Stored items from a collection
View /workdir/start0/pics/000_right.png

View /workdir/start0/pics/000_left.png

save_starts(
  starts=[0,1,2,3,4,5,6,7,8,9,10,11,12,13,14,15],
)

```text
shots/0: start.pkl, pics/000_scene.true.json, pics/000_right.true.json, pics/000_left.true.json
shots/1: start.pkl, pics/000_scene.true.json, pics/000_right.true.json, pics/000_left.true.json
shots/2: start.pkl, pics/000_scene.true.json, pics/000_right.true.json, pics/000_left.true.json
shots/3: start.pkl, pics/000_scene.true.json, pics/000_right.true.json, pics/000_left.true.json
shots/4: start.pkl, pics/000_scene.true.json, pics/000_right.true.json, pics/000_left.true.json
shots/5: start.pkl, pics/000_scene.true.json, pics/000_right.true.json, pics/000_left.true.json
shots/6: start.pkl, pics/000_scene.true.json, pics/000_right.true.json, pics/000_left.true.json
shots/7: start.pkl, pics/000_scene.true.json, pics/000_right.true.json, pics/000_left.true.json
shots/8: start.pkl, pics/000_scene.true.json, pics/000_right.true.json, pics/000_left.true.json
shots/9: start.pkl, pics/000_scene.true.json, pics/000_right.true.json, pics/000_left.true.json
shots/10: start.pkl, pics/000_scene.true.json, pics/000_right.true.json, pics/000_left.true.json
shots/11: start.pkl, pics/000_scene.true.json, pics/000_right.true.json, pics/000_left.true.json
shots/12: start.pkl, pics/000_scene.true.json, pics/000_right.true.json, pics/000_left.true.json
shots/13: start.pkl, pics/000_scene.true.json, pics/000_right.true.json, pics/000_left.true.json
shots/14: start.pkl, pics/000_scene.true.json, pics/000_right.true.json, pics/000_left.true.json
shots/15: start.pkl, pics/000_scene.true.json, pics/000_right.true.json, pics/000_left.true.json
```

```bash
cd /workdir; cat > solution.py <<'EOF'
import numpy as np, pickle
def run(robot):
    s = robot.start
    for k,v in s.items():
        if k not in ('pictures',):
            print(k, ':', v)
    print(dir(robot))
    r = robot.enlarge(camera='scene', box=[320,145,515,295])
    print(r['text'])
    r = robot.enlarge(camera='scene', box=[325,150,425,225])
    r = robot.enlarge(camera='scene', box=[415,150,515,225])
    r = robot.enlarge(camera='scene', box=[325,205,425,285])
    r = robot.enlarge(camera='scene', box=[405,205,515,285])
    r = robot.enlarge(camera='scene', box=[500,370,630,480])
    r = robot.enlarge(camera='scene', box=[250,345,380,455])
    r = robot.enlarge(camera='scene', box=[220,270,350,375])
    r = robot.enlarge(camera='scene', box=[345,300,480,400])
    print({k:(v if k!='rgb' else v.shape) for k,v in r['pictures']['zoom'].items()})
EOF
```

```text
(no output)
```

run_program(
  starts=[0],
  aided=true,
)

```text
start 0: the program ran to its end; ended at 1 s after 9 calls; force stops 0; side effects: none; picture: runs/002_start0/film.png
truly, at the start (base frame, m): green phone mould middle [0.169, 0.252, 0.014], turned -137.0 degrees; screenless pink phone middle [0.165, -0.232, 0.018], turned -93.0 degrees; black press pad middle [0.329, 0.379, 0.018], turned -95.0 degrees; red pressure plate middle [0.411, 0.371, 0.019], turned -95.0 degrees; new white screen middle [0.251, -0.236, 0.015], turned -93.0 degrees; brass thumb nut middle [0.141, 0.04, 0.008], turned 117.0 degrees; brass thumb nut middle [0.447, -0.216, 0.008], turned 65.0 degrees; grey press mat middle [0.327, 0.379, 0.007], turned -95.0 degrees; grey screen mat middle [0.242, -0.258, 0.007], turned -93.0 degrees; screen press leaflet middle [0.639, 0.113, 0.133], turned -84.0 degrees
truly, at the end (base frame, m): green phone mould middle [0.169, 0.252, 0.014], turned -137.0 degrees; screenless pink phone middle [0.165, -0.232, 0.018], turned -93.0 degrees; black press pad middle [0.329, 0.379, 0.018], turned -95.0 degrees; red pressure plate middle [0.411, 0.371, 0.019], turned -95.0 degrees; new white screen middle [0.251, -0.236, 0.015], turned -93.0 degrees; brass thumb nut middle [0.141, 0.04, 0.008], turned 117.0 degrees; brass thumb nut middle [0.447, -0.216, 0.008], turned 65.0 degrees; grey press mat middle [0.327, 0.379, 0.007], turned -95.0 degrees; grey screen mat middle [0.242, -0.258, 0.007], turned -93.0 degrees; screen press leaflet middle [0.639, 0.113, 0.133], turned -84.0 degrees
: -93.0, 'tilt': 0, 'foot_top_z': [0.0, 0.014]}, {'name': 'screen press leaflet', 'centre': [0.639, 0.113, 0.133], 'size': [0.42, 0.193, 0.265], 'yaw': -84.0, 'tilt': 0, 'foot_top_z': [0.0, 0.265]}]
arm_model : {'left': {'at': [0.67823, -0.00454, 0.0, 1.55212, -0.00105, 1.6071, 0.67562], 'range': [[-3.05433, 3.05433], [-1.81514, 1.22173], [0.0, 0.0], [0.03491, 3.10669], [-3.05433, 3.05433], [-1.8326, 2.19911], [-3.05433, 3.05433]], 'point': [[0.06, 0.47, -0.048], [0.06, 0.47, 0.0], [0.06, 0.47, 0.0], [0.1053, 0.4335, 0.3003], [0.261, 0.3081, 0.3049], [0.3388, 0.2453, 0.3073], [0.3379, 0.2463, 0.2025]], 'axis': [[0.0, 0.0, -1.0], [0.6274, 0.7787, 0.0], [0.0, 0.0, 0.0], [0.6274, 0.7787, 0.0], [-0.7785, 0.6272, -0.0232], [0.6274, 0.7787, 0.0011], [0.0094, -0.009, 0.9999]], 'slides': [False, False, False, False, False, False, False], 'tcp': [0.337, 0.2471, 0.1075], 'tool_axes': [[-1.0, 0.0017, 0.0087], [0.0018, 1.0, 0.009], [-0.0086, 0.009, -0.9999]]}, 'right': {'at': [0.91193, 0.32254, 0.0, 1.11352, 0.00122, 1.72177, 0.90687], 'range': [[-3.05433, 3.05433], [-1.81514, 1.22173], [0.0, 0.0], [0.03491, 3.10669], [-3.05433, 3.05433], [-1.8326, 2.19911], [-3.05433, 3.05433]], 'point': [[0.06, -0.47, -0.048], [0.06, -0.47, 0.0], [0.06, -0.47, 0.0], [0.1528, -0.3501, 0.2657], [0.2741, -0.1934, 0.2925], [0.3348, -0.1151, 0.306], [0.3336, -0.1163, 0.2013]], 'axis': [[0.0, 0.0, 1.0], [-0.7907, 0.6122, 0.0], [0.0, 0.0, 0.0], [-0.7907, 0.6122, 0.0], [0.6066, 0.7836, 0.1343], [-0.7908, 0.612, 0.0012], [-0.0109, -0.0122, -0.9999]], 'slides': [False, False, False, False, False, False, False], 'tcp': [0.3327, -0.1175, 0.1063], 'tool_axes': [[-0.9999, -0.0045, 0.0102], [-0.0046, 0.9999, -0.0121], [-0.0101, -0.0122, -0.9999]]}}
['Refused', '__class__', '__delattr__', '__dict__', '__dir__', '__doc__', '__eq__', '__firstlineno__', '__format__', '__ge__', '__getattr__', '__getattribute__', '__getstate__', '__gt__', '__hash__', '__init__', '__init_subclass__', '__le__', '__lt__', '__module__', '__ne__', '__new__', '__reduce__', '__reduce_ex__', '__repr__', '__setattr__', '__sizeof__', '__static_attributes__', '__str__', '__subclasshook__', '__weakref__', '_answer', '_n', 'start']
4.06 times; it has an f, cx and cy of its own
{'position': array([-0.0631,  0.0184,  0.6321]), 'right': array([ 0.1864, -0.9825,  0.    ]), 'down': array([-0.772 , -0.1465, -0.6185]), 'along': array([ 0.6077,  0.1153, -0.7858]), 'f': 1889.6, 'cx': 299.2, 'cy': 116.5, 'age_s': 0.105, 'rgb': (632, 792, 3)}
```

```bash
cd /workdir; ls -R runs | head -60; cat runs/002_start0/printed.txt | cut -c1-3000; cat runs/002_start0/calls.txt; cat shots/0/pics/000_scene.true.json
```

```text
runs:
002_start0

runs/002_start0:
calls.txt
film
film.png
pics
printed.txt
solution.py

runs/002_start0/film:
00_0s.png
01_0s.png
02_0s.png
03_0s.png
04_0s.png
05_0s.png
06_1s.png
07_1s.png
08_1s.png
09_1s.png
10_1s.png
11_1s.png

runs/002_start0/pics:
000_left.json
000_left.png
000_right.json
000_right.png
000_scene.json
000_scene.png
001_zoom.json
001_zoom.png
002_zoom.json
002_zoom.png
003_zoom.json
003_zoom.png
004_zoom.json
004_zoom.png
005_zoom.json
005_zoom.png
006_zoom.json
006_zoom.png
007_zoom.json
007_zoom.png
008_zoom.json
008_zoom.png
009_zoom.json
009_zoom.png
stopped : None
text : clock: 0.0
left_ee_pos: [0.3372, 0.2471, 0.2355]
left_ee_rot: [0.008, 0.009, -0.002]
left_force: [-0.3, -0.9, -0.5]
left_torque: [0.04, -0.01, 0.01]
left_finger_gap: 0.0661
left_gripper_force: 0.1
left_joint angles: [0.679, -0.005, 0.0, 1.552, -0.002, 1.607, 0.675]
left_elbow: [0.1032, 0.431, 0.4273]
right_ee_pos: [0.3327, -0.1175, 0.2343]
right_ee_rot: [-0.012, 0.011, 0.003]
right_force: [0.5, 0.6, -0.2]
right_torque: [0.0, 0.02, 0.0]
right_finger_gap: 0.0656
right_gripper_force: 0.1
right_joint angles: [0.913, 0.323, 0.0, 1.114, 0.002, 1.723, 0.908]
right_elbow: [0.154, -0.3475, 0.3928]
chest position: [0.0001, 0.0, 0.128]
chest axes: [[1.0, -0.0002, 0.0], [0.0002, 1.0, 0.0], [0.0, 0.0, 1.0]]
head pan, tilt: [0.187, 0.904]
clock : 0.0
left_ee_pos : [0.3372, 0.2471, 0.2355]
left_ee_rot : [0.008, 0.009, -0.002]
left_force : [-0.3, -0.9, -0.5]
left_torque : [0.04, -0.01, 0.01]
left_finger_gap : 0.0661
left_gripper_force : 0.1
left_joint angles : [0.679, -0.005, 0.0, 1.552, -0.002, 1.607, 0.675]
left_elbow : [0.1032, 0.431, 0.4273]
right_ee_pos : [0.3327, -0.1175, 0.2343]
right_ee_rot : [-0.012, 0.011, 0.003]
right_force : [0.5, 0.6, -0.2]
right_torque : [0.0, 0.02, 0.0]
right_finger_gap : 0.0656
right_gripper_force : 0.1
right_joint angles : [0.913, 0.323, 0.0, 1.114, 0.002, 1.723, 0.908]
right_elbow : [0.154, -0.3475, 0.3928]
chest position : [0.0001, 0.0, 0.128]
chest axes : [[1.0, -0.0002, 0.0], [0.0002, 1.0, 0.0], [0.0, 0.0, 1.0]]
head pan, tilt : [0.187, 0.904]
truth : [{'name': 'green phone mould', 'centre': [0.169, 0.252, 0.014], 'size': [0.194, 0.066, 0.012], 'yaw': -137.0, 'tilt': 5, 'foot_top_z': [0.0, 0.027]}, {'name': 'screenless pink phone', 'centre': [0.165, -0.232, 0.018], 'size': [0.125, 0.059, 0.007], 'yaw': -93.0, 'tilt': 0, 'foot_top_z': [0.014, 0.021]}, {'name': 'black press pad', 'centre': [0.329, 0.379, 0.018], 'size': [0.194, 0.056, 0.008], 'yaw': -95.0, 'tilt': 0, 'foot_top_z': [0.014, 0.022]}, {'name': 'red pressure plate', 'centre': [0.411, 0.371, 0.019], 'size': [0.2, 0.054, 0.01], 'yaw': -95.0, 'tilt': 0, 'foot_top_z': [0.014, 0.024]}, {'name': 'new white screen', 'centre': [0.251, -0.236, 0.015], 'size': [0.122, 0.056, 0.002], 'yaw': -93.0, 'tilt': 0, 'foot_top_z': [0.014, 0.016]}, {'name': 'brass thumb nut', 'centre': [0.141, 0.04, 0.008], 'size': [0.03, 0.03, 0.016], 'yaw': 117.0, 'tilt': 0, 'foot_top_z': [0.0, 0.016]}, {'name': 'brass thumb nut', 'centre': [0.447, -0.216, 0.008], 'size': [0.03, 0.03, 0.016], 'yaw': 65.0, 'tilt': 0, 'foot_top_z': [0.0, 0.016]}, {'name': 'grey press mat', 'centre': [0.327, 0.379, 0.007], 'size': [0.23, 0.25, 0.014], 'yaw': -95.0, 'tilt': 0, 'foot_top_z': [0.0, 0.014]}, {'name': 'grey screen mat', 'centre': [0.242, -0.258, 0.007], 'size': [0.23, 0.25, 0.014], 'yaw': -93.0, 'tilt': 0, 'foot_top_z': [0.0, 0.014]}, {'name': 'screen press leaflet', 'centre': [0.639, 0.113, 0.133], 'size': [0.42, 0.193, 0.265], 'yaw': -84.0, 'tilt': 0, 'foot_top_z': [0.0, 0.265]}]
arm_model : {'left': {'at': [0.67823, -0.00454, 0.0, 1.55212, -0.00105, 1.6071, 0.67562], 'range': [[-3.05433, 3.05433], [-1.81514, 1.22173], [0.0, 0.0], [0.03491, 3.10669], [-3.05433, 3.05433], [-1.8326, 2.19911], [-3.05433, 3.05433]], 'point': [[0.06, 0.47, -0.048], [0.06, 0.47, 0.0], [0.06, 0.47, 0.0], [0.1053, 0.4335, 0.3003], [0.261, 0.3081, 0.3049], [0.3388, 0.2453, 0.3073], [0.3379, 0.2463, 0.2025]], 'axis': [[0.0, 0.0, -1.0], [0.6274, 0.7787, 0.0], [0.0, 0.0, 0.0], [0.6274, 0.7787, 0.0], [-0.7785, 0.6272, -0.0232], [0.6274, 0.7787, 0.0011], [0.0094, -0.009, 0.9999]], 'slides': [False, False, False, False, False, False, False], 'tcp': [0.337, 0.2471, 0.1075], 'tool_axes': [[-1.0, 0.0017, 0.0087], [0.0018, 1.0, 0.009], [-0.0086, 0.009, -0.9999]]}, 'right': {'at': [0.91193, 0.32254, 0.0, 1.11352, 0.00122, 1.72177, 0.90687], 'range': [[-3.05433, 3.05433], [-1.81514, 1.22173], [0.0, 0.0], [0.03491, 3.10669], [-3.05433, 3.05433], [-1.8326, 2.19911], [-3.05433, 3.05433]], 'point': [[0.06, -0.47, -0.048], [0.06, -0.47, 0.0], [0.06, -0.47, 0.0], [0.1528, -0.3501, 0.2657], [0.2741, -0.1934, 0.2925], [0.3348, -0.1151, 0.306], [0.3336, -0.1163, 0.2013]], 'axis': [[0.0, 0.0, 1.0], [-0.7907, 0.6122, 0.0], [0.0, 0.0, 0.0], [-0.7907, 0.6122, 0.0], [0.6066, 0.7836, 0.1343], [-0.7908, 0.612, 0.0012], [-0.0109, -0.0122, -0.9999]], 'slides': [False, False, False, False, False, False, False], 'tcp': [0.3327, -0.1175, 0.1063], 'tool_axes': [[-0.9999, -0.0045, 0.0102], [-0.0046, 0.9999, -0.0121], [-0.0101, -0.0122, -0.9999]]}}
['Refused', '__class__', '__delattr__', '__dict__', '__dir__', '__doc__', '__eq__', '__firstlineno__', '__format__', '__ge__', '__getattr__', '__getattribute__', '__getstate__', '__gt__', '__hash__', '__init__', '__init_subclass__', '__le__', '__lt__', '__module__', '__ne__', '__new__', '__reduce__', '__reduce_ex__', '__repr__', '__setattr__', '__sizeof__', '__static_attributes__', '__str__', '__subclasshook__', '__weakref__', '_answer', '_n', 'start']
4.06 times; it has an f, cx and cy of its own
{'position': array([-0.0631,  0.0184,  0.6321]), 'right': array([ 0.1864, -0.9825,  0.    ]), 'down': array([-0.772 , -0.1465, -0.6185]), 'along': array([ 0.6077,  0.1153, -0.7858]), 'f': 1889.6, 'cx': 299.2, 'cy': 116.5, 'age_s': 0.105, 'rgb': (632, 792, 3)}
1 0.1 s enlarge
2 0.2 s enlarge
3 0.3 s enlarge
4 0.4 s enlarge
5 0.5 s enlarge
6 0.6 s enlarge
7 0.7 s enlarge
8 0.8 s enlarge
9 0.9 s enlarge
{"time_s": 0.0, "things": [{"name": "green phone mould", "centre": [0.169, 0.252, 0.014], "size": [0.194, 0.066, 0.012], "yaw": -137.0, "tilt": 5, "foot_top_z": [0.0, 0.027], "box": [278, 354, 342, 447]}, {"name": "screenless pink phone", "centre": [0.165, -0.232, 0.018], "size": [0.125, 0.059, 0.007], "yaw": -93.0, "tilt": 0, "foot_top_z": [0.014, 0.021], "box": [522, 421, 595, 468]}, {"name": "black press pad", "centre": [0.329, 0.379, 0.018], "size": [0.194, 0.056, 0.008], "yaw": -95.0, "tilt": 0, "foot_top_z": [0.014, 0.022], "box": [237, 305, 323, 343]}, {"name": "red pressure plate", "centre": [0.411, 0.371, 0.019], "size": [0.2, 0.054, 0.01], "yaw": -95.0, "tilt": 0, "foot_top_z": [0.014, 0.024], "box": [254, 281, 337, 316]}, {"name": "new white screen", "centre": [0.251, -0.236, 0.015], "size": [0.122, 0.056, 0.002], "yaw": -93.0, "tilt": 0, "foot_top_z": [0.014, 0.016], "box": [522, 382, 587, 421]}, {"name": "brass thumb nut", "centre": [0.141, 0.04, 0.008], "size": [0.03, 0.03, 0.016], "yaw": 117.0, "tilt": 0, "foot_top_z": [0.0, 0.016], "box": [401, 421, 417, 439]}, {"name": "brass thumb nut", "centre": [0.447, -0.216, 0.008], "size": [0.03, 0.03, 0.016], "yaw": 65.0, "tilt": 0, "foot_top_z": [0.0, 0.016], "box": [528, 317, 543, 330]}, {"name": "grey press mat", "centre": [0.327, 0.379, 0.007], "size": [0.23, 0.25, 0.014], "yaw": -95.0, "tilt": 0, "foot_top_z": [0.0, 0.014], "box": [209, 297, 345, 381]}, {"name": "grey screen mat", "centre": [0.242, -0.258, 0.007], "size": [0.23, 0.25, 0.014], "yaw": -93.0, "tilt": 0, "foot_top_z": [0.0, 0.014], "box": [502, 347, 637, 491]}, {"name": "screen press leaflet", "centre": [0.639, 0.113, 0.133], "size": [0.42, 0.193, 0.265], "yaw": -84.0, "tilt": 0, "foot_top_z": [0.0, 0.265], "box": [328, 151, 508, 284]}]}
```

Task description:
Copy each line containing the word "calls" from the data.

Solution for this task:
start 0: the program ran to its end; ended at 1 s after 9 calls; force stops 0; side effects: none; picture: runs/002_start0/film.png
cd /workdir; ls -R runs | head -60; cat runs/002_start0/printed.txt | cut -c1-3000; cat runs/002_start0/calls.txt; cat shots/0/pics/000_scene.true.json
calls.txt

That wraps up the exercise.